Забелин смотрит в лощину — там все еще черно; бросает взгляд на макушки сосен слева над рекой — они, кажется, стали еще острей; окидывает глазами небо — звезды еще не погасли, но мерцание их уже на исходе.
— Ладно, дежурь, — буркает он Шиниязову и, закинув винтовку за плечо, шагает к обрыву.
7
Около семи часов Селезнев просыпается. Тарабрин уже не спит. А Симоненко встал раньше, под откосом у речки уже горит небольшой костер, и на нем в ведре греется вода. Поджав высоко, чуть не к подбородку, колени, спит рядом Забелин. Неподвижно над бугром окопа маячит нахохлившись фигура Шиниязова.
Селезнев и Тарабрин, накинув на плечи шинели, спускаются по откосу к реке и, поеживаясь от утреннего холодка, садятся на корточки перед костром.

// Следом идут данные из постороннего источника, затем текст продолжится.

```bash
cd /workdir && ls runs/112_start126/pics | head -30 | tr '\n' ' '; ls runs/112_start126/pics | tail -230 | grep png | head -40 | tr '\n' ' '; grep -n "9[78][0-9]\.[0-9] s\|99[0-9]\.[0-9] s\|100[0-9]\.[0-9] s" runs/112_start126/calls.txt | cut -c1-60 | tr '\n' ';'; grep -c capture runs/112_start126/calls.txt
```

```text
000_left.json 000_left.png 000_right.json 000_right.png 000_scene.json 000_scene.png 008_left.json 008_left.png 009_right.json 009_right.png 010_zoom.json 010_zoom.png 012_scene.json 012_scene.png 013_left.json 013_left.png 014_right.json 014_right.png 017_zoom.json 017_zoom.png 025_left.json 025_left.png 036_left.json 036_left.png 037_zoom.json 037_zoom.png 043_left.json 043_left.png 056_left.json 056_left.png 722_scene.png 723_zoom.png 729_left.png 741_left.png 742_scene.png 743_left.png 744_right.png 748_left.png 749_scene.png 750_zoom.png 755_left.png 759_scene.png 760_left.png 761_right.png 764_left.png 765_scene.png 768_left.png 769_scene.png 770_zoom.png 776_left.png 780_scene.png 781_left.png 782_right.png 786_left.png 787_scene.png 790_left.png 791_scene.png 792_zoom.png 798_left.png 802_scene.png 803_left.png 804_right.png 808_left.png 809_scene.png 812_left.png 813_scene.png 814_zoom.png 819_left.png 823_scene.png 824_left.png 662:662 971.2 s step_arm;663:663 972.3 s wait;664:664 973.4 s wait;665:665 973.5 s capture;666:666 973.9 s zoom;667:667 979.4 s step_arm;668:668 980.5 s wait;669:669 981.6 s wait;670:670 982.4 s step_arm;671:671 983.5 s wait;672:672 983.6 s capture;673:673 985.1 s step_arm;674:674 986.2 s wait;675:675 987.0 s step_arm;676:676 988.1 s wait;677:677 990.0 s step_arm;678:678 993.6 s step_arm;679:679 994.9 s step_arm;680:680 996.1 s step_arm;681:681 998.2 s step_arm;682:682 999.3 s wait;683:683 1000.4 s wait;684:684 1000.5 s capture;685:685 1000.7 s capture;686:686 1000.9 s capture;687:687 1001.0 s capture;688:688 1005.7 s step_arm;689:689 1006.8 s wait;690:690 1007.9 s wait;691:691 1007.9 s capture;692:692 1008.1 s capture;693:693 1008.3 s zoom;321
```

Порозовевшее небо, пронизанное нитями солнечных лучей, поднимается медленно на горизонте. Темная вода, влажный блеск кустарника.
Симоненко, щуря от дыма глаза, подкладывает в костер сучья, приговаривает:
— Сейчас глотнем кипяточку, погреемся…
— Был такой случай, — вдруг говорит Тарабрин, поглядывая на воду. — У нас в аэроклубе одна девка на парашюте в реку спустилась. Ей надо бы на поляну, а она не сумела — и в реку, — он качает головой и хмыкает.
Симоненко смотрит на него, хочет что-то сказать, но его отвлекает ведро. Палкой он поправляет горящие сучья и ругает старшину, который вчера не дал ему заварки для чая.
— Жмотистый старшина… Небось для начальства бережет. — Симоненко снова глядит на Тарабрина. — Девку-то вытащили из реки?
— Чего ее тащить. Сама выплыла, — отвечает Тарабрин.
С откоса, неловко цепляясь руками за сучья, то и дело оступаясь, спускается Забелин.
— Ну, вот, — хмурится Селезнев, — все оставили позицию. Случись что…
— Да там Шиниязов, сержант. Чего может случиться? — говорит Тарабрин.
— Глухой же он, — сержант машет рукой. — Ладно. Кажется, закипает твой чай, Симоненко. И давайте все наверх.
Симоненко снимает с костра ведро, ставит его в сторонке и ногой пинает головешки в реку, потом зачерпывает кружкой воду, льет на угли. Белый дым ползет по кустам.
Все поднимаются на обрыв и присаживаются на плащ-палатку. Симоненко быстро делит сухари, режет сухую, твердую колбасу. Потом каждый берет свою долю и, черпнув кружкой в ведре, начинает есть.
Тарабрин с хрустом откусывает сухарь, запивает его, обжигаясь, кипятком. Забелин сначала макает сухарь в кружке, потом аккуратно подносит его ко рту, облизывает. Наморщив широкий лоб, шумно дует на кипяток Симоненко. Селезнев не торопится, кружка стоит рядом, а он сидит и курит, задумчиво устремив взгляд в сторону.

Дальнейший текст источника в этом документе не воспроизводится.